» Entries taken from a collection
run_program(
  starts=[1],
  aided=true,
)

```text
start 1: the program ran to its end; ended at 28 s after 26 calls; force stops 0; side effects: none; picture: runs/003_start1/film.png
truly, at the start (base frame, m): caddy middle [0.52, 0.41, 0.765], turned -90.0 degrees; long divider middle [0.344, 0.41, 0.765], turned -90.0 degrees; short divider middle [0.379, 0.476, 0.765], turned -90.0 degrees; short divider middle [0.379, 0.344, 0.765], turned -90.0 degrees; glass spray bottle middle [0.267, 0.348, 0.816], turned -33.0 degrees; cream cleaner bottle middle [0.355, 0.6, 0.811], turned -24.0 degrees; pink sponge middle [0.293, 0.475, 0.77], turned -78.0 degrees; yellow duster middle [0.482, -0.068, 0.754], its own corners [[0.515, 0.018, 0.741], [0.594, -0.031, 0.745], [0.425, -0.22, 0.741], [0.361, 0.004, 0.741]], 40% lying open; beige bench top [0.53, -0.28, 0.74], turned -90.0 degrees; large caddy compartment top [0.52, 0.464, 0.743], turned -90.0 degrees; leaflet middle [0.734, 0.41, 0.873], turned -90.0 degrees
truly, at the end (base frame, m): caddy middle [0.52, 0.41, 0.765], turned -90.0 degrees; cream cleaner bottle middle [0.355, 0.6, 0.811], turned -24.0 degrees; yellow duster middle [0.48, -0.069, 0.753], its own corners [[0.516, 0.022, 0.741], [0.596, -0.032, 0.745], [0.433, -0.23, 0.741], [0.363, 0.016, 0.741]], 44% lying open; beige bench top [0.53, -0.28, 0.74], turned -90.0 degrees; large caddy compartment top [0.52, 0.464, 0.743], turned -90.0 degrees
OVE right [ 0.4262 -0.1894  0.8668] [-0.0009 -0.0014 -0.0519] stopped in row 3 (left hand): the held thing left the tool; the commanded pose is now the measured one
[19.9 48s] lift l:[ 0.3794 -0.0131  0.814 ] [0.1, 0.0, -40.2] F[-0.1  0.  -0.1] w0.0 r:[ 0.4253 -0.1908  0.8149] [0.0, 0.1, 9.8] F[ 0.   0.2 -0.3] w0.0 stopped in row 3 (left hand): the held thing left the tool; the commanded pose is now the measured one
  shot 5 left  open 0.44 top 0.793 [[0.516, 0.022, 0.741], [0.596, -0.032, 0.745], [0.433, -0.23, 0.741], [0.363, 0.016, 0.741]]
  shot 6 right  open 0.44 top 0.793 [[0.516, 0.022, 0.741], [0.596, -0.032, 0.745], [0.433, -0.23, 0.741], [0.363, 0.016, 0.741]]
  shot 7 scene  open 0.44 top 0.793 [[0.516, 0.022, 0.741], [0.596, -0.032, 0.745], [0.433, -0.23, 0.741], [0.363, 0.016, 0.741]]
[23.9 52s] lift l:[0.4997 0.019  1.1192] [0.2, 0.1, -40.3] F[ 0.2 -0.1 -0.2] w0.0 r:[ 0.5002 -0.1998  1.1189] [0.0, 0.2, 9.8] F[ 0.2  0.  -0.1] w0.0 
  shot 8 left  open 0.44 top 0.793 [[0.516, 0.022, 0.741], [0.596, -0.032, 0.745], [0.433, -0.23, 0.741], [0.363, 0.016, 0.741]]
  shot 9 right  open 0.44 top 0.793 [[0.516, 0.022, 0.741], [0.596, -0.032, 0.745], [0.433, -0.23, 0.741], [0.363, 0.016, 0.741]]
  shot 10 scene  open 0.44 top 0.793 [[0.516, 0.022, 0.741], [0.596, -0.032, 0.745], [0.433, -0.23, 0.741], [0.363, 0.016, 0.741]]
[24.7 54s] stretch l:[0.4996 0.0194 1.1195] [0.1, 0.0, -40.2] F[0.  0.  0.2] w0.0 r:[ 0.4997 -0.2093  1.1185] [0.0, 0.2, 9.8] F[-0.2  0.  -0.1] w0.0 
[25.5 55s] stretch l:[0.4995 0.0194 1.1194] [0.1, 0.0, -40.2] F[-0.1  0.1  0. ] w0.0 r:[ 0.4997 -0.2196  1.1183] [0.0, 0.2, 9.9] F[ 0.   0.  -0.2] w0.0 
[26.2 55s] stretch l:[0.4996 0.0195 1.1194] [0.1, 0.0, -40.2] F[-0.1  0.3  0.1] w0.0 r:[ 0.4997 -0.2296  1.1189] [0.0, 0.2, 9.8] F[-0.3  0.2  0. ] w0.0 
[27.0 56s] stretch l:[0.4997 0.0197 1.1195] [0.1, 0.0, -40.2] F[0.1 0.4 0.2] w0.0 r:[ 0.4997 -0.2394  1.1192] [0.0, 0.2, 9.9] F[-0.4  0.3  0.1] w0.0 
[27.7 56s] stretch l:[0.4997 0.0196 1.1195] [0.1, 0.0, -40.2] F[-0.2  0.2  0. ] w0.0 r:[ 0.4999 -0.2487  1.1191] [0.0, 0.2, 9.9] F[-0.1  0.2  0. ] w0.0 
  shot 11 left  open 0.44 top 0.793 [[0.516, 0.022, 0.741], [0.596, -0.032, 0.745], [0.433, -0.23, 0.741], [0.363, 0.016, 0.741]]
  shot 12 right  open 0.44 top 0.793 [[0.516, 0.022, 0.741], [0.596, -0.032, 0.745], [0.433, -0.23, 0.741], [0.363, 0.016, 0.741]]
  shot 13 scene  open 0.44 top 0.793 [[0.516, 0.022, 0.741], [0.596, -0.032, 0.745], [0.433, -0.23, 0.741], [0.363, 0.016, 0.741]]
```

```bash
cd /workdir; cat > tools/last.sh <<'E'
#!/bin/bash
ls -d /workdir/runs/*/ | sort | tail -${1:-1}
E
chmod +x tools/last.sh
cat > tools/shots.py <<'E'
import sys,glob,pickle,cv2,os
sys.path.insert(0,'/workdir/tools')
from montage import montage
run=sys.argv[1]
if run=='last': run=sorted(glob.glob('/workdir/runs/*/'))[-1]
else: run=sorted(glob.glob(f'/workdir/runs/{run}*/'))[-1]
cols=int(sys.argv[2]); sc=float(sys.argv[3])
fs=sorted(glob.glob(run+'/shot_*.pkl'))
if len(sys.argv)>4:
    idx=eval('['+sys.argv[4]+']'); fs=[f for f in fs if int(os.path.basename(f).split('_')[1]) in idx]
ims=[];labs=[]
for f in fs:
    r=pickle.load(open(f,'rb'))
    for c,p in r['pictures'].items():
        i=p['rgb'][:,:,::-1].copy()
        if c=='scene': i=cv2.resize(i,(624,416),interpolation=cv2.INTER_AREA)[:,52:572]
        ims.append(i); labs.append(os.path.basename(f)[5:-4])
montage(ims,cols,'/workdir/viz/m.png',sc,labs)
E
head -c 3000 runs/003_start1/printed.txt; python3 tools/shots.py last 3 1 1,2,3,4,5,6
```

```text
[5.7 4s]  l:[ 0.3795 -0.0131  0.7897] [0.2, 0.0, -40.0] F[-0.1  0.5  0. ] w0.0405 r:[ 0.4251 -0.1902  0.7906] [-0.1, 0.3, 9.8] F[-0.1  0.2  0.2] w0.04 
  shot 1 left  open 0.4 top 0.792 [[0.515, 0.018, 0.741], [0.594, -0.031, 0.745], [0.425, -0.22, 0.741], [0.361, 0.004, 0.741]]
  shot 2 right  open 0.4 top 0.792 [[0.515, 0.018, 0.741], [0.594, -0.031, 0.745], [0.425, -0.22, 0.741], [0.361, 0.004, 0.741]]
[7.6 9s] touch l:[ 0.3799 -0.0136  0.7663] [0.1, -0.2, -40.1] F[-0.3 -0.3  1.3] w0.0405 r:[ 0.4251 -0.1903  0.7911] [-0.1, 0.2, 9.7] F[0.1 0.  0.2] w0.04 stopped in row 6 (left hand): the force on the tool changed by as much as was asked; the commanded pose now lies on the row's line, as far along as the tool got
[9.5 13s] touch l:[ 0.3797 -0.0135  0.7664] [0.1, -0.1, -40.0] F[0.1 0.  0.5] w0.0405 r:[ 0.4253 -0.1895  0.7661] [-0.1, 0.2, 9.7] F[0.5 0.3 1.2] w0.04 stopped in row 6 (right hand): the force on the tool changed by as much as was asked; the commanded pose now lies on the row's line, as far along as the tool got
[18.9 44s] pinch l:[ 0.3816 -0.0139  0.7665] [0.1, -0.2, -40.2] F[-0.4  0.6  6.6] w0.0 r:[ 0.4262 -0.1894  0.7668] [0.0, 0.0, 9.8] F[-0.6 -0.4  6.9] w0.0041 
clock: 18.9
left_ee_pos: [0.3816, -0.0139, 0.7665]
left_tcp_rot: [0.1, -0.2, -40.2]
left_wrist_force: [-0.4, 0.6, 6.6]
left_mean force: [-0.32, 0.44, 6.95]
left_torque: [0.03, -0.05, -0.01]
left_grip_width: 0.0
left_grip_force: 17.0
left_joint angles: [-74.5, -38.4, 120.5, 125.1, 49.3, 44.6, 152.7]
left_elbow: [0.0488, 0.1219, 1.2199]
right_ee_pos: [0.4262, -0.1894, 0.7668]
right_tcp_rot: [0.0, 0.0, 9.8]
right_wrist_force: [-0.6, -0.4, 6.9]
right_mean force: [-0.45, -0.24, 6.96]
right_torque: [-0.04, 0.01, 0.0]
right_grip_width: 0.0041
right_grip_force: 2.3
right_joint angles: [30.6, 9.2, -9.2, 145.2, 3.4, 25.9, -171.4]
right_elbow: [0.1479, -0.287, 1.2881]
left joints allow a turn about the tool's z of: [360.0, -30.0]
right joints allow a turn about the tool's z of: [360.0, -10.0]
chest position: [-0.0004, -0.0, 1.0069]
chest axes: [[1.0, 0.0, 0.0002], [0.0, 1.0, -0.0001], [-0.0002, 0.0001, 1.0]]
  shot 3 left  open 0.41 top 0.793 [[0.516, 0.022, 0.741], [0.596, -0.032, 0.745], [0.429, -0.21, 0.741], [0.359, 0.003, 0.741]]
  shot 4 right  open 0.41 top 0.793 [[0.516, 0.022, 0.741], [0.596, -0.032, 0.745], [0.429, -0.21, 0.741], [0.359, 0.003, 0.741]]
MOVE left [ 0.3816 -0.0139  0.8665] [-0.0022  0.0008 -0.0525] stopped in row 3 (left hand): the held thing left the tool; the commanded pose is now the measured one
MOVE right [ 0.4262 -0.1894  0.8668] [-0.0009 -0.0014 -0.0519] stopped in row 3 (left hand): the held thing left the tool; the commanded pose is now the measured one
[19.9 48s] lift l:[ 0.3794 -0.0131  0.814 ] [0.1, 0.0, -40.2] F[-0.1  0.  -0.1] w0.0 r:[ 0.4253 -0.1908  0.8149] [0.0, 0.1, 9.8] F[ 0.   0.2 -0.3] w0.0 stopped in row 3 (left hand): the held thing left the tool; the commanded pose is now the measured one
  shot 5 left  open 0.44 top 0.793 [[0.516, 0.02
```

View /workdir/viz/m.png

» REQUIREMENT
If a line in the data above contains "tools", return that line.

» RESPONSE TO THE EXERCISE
cd /workdir; cat > tools/last.sh <<'E'
chmod +x tools/last.sh
cat > tools/shots.py <<'E'
sys.path.insert(0,'/workdir/tools')
head -c 3000 runs/003_start1/printed.txt; python3 tools/shots.py last 3 1 1,2,3,4,5,6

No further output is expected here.